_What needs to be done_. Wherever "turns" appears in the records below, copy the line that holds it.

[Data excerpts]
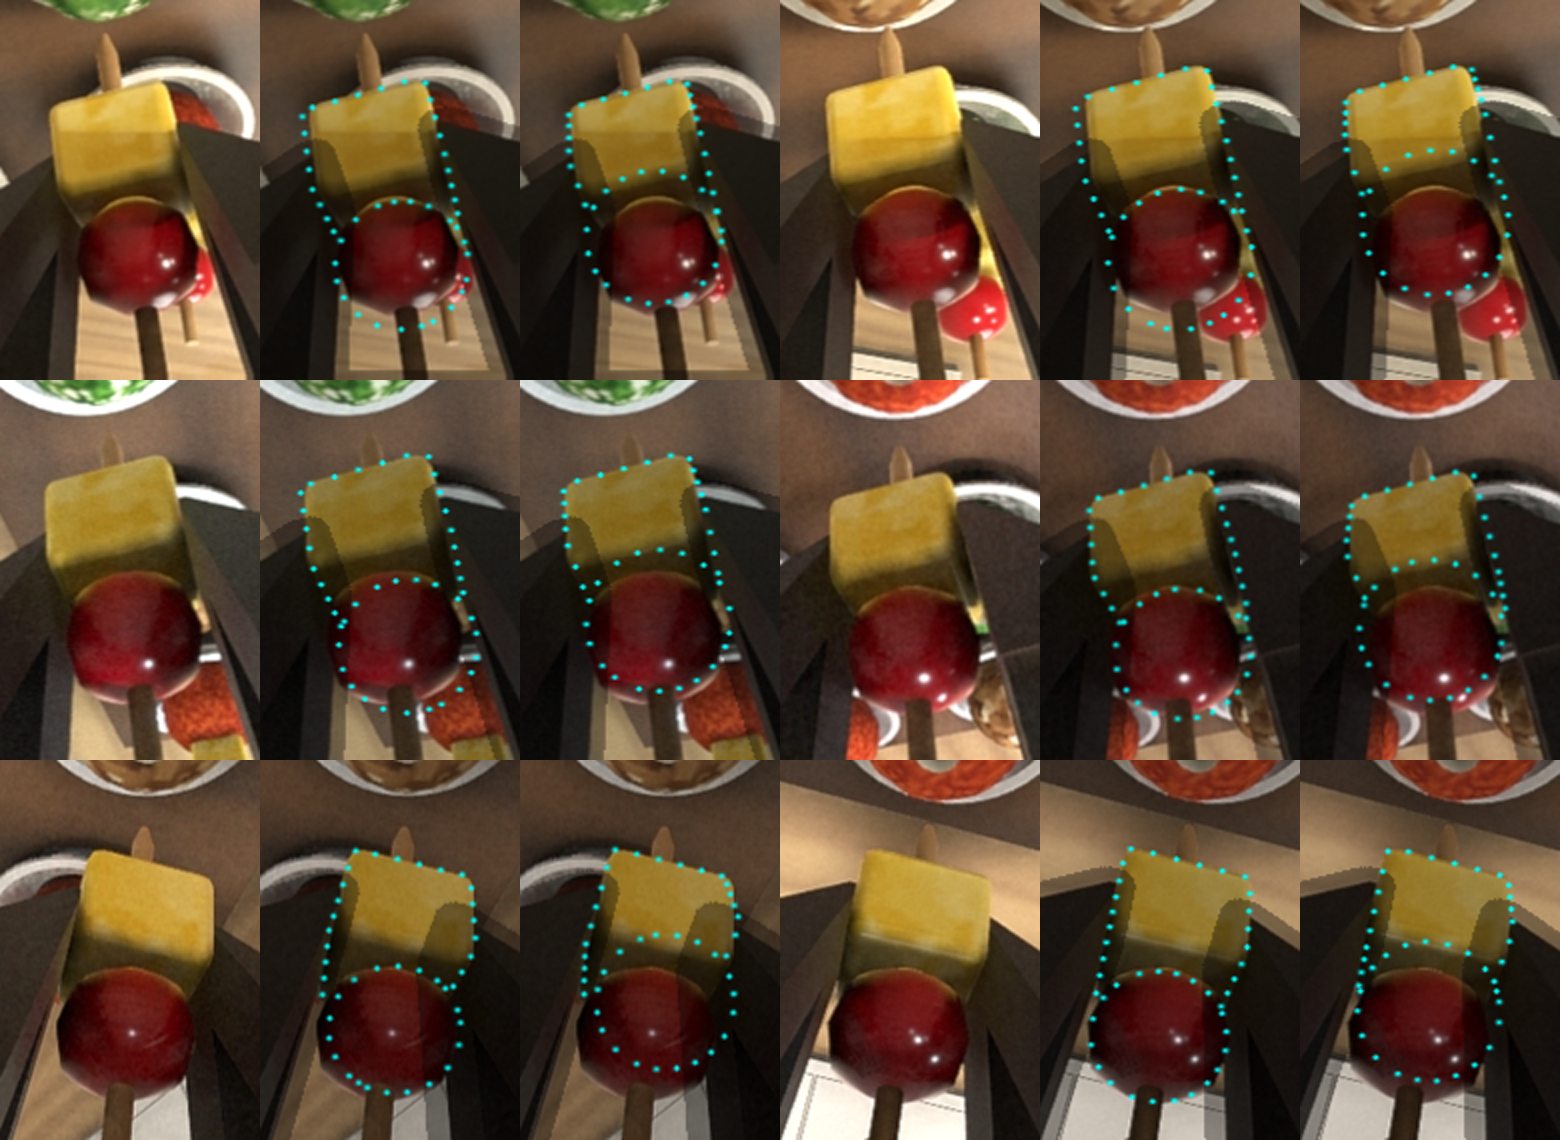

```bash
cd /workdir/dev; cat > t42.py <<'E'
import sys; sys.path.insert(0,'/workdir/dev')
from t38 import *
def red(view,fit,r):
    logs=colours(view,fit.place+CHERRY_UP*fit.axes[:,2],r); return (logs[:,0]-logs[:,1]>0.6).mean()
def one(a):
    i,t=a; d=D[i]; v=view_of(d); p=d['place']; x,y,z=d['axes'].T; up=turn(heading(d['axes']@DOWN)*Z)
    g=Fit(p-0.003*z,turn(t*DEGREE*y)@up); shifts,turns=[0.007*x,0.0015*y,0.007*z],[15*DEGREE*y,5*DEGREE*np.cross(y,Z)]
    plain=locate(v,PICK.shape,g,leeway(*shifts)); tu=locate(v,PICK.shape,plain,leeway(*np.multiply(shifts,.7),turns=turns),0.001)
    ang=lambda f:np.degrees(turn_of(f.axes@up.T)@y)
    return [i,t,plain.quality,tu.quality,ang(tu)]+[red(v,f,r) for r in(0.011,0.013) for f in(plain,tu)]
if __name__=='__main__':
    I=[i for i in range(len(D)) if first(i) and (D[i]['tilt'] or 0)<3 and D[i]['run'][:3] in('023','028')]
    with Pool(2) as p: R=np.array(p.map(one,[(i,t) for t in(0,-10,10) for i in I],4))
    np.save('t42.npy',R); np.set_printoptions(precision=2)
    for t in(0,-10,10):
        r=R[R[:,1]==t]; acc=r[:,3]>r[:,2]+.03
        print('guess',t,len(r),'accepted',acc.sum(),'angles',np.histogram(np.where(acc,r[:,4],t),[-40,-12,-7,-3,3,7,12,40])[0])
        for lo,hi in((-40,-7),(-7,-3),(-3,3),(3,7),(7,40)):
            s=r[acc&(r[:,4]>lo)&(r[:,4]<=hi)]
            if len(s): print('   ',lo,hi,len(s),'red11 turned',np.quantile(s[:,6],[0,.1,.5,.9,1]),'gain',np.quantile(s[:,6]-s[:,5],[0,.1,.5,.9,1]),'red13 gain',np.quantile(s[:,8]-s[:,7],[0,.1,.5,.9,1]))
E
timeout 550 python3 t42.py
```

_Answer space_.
    g=Fit(p-0.003*z,turn(t*DEGREE*y)@up); shifts,turns=[0.007*x,0.0015*y,0.007*z],[15*DEGREE*y,5*DEGREE*np.cross(y,Z)]
    plain=locate(v,PICK.shape,g,leeway(*shifts)); tu=locate(v,PICK.shape,plain,leeway(*np.multiply(shifts,.7),turns=turns),0.001)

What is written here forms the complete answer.